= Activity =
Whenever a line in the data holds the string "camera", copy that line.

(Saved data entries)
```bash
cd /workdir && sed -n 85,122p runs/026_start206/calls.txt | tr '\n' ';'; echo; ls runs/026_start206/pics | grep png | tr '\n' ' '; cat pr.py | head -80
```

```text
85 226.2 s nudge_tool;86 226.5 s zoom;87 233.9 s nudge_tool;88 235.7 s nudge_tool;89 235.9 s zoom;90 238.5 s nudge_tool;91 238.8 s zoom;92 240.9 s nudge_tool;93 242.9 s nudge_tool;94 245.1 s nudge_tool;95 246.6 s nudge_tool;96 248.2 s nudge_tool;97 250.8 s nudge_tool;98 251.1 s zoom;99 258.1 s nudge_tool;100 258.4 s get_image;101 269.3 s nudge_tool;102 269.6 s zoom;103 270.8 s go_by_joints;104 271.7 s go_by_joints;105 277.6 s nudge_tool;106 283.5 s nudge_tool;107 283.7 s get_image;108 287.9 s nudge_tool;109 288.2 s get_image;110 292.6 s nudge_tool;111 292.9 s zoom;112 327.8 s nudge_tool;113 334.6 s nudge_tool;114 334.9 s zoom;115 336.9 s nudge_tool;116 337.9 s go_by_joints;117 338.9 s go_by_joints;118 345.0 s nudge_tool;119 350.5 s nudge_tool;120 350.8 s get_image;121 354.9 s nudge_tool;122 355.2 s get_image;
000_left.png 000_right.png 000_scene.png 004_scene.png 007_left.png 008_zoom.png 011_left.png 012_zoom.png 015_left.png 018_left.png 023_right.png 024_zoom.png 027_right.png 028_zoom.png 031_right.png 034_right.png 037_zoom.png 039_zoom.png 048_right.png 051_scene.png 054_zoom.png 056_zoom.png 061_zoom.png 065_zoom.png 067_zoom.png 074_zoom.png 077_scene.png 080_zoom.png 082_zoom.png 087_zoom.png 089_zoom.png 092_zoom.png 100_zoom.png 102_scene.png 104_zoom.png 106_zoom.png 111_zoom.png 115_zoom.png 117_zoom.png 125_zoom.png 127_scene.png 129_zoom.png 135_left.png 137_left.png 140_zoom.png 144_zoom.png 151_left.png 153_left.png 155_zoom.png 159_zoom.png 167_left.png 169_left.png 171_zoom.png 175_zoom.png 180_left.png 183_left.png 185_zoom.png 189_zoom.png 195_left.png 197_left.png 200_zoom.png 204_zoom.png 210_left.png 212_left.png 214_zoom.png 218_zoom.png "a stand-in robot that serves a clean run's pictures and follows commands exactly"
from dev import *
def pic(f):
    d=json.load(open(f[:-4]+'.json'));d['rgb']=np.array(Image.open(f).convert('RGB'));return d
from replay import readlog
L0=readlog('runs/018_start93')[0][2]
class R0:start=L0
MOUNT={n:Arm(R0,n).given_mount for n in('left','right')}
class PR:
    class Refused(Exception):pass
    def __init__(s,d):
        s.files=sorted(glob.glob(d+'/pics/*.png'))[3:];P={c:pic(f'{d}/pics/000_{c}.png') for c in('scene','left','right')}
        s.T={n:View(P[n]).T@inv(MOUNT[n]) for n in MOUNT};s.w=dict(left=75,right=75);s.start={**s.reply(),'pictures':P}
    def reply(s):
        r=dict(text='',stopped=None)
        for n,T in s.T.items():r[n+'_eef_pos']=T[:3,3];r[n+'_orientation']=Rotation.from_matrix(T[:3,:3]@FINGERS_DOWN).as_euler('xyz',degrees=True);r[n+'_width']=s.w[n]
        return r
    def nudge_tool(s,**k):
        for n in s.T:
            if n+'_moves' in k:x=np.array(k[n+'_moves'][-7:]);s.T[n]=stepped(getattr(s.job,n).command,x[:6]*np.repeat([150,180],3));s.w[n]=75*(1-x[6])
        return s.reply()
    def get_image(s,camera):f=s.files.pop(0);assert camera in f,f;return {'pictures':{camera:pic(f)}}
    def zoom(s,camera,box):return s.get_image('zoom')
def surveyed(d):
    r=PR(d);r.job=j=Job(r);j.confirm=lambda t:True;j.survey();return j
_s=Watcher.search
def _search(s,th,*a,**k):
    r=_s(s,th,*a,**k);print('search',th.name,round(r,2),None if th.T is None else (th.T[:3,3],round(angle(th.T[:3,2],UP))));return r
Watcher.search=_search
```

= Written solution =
    def get_image(s,camera):f=s.files.pop(0);assert camera in f,f;return {'pictures':{camera:pic(f)}}
    def zoom(s,camera,box):return s.get_image('zoom')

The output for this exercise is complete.